Kode Etik Jurnalistik

 Kode etik jurnalistik dirumuskan oleh Persatuan Wartawan Indonesia (PWI) dan Aliansi Jurnalis Independen (AJI) melalui Kode Etik Wartawan Indonesia (KEWI).


Penyusunan dilaksanakan mulai tanggal 1 September 1999 yang awalnya dibuat oleh 26 organisasi wartawan di Bandung. Pada tanggal 14 Maret 2006, kode etik jurnalistik disempurnakan kembali oleh 29 organisasi wartawan di Jakarta dan termuat dalam lampiran SK Dewan Pers No. 03/SK-DP/III 2006 tentang kode etik jurnalistik tanggal 24 Maret 2006 (Yunus, 2012). 


Kode etik jurnalistik berisi mengenai kemerdekaan pers dan pemenuhan hak publik untuk informasi yang benar. Wartawan Indonesia perlu menaati pasal-pasal yang termuat dalam sebelas pasal Kode Etik Jurnalistik (KEJ). 


Pasal 1 Wartawan Indonesia bersikap independen, menghasilkan berita yang akurat, berimbang, dan tidak beritikad buruk.
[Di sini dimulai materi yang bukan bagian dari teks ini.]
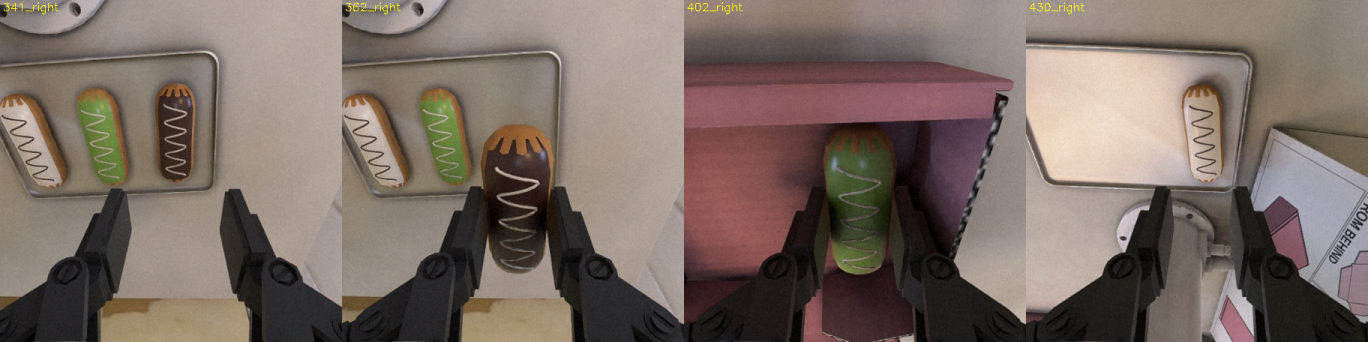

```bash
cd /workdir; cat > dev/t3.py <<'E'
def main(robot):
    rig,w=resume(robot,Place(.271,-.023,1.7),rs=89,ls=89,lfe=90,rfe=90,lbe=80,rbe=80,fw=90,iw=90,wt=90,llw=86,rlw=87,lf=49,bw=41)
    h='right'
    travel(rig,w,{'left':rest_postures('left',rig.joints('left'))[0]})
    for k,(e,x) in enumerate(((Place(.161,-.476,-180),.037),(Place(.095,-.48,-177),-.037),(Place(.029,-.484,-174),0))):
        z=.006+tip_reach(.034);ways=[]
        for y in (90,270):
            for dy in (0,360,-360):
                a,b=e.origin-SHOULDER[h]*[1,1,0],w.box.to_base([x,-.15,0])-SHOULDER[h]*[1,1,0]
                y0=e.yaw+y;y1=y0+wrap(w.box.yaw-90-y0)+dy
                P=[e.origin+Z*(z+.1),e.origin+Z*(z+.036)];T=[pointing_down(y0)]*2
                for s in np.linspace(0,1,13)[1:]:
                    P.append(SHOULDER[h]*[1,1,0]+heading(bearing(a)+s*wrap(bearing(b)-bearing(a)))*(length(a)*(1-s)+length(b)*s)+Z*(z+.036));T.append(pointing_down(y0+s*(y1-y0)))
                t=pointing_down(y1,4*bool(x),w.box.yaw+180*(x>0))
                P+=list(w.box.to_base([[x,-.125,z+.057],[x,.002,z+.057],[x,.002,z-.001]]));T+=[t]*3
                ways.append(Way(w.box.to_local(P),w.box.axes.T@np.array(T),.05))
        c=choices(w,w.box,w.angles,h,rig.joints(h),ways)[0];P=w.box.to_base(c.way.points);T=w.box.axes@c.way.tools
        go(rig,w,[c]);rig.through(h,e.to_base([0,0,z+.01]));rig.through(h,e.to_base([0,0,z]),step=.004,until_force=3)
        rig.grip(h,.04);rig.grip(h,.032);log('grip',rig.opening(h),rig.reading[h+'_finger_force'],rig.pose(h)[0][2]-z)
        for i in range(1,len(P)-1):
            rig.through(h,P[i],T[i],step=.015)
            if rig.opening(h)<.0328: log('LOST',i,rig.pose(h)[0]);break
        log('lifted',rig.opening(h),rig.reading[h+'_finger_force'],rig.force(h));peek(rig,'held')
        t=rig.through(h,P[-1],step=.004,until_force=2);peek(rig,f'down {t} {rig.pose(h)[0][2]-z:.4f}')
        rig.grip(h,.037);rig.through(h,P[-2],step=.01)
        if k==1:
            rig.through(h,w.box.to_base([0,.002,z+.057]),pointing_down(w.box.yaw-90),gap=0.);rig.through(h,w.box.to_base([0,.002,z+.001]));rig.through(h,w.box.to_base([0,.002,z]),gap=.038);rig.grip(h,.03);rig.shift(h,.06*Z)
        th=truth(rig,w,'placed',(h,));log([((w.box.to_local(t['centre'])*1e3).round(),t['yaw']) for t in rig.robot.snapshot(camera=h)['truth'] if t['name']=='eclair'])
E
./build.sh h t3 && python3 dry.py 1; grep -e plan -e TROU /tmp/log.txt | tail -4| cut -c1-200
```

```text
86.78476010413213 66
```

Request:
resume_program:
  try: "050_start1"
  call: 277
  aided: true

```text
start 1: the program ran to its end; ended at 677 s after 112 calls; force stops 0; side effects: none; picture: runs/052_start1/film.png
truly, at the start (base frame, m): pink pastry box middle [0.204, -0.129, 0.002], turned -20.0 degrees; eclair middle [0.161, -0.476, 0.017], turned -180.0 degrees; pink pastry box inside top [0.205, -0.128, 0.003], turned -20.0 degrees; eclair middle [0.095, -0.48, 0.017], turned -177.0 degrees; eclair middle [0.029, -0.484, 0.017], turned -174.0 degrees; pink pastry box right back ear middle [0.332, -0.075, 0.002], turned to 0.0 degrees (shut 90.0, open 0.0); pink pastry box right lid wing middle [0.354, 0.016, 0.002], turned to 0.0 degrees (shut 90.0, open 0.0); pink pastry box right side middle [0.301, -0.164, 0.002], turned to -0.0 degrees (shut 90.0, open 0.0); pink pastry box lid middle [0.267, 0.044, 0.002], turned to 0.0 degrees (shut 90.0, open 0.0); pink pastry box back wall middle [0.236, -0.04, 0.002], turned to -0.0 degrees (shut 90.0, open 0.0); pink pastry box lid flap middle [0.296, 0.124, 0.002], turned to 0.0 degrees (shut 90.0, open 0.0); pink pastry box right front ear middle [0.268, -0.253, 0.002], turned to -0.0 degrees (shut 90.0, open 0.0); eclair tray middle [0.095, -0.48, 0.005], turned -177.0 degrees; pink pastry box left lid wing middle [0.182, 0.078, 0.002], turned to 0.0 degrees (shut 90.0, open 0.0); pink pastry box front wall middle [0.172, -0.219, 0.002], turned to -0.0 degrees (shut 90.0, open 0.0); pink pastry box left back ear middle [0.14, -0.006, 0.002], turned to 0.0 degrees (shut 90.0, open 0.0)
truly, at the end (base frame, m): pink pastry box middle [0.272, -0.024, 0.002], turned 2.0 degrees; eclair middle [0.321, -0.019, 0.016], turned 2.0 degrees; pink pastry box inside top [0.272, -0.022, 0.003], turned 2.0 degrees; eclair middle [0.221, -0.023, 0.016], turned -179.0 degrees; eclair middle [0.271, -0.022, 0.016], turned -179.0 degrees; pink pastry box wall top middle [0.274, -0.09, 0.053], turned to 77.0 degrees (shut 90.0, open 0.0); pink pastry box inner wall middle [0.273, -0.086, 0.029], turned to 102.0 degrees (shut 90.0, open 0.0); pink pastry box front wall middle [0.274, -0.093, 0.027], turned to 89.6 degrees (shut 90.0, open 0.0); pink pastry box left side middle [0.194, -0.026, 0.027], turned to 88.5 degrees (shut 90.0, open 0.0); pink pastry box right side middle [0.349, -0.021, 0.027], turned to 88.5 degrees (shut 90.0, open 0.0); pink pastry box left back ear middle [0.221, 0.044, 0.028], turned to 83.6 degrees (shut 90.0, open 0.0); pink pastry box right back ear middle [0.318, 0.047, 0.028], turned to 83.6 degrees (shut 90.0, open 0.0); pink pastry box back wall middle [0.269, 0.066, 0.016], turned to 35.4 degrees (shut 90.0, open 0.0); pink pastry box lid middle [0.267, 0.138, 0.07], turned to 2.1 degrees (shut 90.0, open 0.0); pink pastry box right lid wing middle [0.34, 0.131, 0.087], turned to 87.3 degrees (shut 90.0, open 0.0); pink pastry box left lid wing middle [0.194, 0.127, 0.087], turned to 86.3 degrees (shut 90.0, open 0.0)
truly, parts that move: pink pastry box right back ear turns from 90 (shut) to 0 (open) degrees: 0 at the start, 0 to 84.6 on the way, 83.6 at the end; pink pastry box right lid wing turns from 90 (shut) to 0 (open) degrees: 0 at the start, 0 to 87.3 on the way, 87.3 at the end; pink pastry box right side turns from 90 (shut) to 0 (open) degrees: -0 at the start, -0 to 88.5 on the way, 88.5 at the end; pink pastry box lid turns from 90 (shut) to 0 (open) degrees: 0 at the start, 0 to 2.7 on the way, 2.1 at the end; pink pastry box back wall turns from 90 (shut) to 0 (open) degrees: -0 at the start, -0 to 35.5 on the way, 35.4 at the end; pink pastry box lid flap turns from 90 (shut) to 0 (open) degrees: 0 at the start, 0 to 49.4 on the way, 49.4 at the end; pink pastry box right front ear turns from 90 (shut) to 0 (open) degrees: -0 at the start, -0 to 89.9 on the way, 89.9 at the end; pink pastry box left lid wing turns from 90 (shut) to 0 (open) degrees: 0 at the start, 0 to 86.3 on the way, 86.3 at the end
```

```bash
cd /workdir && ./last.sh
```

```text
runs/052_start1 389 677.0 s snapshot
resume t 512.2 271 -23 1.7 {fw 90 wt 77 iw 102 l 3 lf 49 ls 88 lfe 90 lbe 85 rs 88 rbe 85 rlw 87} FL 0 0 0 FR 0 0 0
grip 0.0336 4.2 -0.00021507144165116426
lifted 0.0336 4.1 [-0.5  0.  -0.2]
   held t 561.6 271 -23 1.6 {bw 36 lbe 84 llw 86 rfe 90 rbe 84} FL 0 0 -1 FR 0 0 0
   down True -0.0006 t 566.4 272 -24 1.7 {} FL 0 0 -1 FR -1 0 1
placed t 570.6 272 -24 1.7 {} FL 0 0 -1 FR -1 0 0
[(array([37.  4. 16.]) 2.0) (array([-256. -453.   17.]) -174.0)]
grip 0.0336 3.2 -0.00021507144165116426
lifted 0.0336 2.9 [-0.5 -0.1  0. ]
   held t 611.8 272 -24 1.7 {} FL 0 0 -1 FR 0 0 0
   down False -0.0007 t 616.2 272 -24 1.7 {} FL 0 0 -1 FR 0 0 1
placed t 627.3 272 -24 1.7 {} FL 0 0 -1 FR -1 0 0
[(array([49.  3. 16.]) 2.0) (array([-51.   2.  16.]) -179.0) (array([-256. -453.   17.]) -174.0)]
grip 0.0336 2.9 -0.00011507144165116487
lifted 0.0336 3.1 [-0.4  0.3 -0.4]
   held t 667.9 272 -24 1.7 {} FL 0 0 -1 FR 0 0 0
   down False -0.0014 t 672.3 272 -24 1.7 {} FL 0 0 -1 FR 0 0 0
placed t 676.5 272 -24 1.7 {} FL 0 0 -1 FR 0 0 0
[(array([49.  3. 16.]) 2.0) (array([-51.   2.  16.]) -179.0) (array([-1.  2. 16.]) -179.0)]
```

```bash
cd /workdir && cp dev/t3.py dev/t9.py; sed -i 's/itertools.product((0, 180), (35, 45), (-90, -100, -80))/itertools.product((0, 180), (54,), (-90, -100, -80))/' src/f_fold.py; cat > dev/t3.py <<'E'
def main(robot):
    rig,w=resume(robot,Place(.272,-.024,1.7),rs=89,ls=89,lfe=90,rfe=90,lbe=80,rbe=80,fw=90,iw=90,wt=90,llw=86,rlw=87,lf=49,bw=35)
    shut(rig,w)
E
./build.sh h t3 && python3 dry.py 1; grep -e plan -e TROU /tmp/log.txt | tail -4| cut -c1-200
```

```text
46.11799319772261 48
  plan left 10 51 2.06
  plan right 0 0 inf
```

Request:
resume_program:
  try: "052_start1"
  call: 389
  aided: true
Pasal.


 2 Wartawan Indonesia menempuh cara-cara yang profesional dalam melaksanakan tugas jurnalistik.


 Pasal 3 Wartawan Indonesia selalu menguji informasi, memberitakan secara berimbang, tidak mencampurkan fakta dan opini yang menghakimi, serta menerapkan asas praduga tak bersalah.


 Pasal 4 Wartawan Indonesia tidak membuat berita bohong, fitnah, sadis, dan cabul. 


Pasal 5 Wartawan Indonesia tidak menyebutkan dan menyiarkan identitas korban kejahatan susila dan tidak menyebutkan identitas anak yang menjadi pelaku kejahatan.


 Pasal 6 Wartawan Indonesia tidak menyalahgunakan profesi dan tidak menerima suap. 


Pasal 7 Wartawan Indonesia memiliki hak tolak untuk melindungi narasumber yang tidak bersedia diketahui identitas maupun keberadaannya, menghargai ketentuan embargo, informasi latar belakang, dan off the record sesuai dengan kesepakatan.

 Pasal 8 Wartawan Indonesia tidak menulis atau menyiarkan berita berdasarkan prasangka atau diskriminasi terhadap seseorang atas dasar perbedaan suku, ras, warna kulit, agama, jenis kelamin, dan bahasa serta tidak merendahkan martabat orang lemah, miskin, sakit, cacat jiwa atau cacat jasmani. 


Pasal 9 Wartawan Indonesia menghormati hak narasumber tentang kehidupan pribadinya, kecuali untuk kepentingan publik.


 Pasal 10 Wartawan Indonesia segera mencabut, meralat, dan memperbaiki berita yang keliru dan tidak akurat disertai dengan permintaan maaf kepada pembaca, pendengar, dan atau pemirsa.


 Pasal 11 Wartawan Indonesia melayani hak jawab dan hak koreksi secara proporsional.